Demore un poco en salir del auto mientras arreglaba mi camisa y me rociaba un poco de perfume, después de todo era el primer día del Diplomado Internacional en …, era rimbombante el nombre del curso y auguraba que así de grandioso fuese el conocimiento que iba adquirir.

Presto me interne en medio del bosque y camine lentamente, embriagado por el aroma de los eucaliptos recordé mi niñez, en la casa de campo de papá, había un bosque muy grande donde había muchos eucaliptos, que de tiempo en tiempo soltaban cortezas que caían al suelo, Yo las recogía y me preguntaba:

¿Porque mamá compraba trozos de canela en la tienda cuando preparaba arroz con leche (mi postre favorito) si la canela andaba desperdigada en grandes cantidades en el bosque?,

– Algún día seré millonario cuando venda toda esta canela, – me decía –

Si bien eran parecidos, la corteza del eucalipto no era agradable cuando lo mezclabas con el arroz con leche, me lo enseño mamá con una paliza en las nalgas mientras botaba la olla entera del postre que yo había sazonado con corteza de eucalipto.

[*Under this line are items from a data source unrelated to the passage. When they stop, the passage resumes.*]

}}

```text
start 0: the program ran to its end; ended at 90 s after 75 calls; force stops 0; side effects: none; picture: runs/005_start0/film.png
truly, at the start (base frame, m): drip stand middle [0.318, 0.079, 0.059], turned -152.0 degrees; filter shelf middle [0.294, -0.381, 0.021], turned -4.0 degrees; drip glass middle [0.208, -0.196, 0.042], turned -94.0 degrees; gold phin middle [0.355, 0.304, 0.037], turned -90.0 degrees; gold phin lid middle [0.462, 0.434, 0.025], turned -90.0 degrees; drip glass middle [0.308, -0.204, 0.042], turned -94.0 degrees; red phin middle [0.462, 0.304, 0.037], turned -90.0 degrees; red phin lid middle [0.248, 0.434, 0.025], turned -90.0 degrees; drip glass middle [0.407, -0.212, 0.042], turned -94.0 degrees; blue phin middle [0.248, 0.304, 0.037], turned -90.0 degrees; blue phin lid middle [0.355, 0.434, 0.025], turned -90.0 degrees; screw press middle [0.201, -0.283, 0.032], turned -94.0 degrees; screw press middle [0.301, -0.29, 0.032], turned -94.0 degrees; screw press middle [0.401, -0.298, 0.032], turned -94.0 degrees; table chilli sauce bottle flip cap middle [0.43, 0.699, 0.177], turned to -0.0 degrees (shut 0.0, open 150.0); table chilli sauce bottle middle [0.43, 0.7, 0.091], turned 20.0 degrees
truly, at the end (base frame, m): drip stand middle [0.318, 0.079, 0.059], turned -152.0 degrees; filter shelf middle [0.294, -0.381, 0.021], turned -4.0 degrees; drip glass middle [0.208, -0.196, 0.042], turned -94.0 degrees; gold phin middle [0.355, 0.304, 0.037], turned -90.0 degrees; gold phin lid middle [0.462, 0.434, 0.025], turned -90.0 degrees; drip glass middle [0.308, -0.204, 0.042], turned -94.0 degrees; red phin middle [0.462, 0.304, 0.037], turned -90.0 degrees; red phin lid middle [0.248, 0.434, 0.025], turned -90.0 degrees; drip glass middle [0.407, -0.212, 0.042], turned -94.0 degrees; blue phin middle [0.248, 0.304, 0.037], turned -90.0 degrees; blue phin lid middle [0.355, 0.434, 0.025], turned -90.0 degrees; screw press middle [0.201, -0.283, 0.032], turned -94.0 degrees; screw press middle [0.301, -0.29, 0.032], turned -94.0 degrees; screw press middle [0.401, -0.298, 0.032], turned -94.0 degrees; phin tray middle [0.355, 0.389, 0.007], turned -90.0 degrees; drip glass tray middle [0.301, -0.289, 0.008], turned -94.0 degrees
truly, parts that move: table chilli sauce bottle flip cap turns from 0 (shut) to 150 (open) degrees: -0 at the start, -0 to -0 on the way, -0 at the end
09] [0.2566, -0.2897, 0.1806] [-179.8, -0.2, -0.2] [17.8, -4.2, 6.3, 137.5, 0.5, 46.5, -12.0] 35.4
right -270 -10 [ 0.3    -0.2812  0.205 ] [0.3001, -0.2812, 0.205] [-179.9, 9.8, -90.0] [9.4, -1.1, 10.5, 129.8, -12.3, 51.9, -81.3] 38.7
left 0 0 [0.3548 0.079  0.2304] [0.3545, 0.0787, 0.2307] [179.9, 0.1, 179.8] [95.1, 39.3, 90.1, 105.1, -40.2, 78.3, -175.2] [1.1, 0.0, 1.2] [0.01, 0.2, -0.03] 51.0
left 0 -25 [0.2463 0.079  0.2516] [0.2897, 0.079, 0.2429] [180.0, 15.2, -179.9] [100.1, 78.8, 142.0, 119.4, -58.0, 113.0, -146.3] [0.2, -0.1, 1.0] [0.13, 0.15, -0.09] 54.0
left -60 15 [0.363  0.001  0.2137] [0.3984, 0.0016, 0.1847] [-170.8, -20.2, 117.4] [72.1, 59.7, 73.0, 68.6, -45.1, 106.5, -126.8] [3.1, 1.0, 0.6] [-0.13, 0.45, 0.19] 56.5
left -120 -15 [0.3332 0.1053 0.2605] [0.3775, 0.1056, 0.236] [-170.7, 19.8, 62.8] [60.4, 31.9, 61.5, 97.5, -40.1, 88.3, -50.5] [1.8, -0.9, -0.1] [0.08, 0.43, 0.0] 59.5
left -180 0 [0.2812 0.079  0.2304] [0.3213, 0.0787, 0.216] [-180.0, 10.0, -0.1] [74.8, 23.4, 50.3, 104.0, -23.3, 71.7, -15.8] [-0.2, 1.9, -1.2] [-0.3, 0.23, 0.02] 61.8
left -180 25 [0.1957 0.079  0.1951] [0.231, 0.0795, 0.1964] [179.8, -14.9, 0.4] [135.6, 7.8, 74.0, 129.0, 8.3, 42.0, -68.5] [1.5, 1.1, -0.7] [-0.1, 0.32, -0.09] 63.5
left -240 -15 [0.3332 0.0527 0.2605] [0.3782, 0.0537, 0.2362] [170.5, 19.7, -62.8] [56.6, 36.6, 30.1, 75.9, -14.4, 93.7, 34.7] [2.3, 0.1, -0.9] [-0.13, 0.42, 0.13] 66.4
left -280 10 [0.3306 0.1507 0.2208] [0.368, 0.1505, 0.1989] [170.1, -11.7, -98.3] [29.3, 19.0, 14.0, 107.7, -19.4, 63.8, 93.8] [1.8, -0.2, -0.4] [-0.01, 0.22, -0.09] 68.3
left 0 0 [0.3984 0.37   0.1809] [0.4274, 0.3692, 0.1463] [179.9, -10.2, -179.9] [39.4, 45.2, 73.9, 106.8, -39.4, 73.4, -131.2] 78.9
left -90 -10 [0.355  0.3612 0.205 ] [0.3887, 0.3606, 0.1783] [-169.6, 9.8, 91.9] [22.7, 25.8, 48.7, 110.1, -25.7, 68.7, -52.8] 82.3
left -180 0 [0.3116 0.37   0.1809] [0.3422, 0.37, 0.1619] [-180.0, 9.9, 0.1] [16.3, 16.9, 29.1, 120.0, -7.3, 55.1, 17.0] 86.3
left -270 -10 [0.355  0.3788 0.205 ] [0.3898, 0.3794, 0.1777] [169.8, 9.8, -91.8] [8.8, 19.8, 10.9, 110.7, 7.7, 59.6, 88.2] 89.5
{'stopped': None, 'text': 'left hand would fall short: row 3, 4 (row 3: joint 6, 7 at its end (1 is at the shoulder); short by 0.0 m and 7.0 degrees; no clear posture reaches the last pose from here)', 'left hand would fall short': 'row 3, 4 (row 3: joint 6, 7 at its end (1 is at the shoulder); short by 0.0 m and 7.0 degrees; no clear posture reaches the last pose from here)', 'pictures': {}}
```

Ensimismado en mi recuerdo y con el dolor en la nalga que me hacía caminar como C-3PO (el Androide de protocolo de las Guerra de las Galaxias), aunque no era por la paliza de mamá sino por una inyección que me había puesto un día antes, proseguí mi camino al aula.

Dos horas más tarde estábamos en la cafetería con un grupo de compañeros que había conocido ese día, eran las 20:30 horas y me tomaba un café mientras nos hacíamos preguntas: ¿dónde trabajamos?, ¿si estábamos casados o no?, ¿en qué distrito vivíamos? y tímidamente (mientras entrabamos en confianza) algún comentario sobre alguna compañera que haya llamado nuestra atención; eran preguntas que todo grupo de hombres suele hacerse como ritual de iniciación (situarse en el lugar y saber quién eres dentro del grupo).

Estaba mirando mi café y escuchando contar sus aventuras al soltero del grupo, cuando algo a lo lejos llamo mi atención, el perfil de esa persona sentada junto a la puerta me era conocido, estaba de espaldas hacia mi pero por momentos con ese tic que tenia de jugar con los pies balanceándose sobre la silla mostraba su rostro, traía un libro en sus manos y un vaso con jugo de naranja sobre la mesa esperando ser bebido; supuse que recién había llegado porque no lo había visto cuando entre a la cafetería y estaba segurísimo de ello, porque a dos pasos de él había una simpática señorita que había tomado mi mirada al llegar y no lo soltó hasta que me dirigí a caja a pagar mi café.

En mi situación de hombre casado y feliz no me eran permitidos ese tipo de coqueterías, aunque; cuando ocurría, recordaba la canción de los hombres G, “nunca hemos sido los guapos del barrio, siempre hemos sido una cosa normal….”. Lo cierto es, que ese tipo de situaciones elevaban tu ego masculino, incluso con un esfuerzo inaudito intente caminar como Han Solo (Harrison Ford – en la Guerra de las Galaxias) aunque el dolor en las nalgas me recordaban a mi madre golpeándome con su olla de arroz con leche… además no estaba mi mejor amigo que era un experto bajando egos con su frase “Quieto Brat Pit”.

La guapa chica estaba concentrada en su revista ahora y no me prestaba atención. Yo estaba intrigado por si la persona que veía a los lejos era el mismo de la estación Canadá en la Vía expresa, habian pasado muchos años,… pedi disculpas al grupo, me pare y camine hacia él … esperando no equivocarme.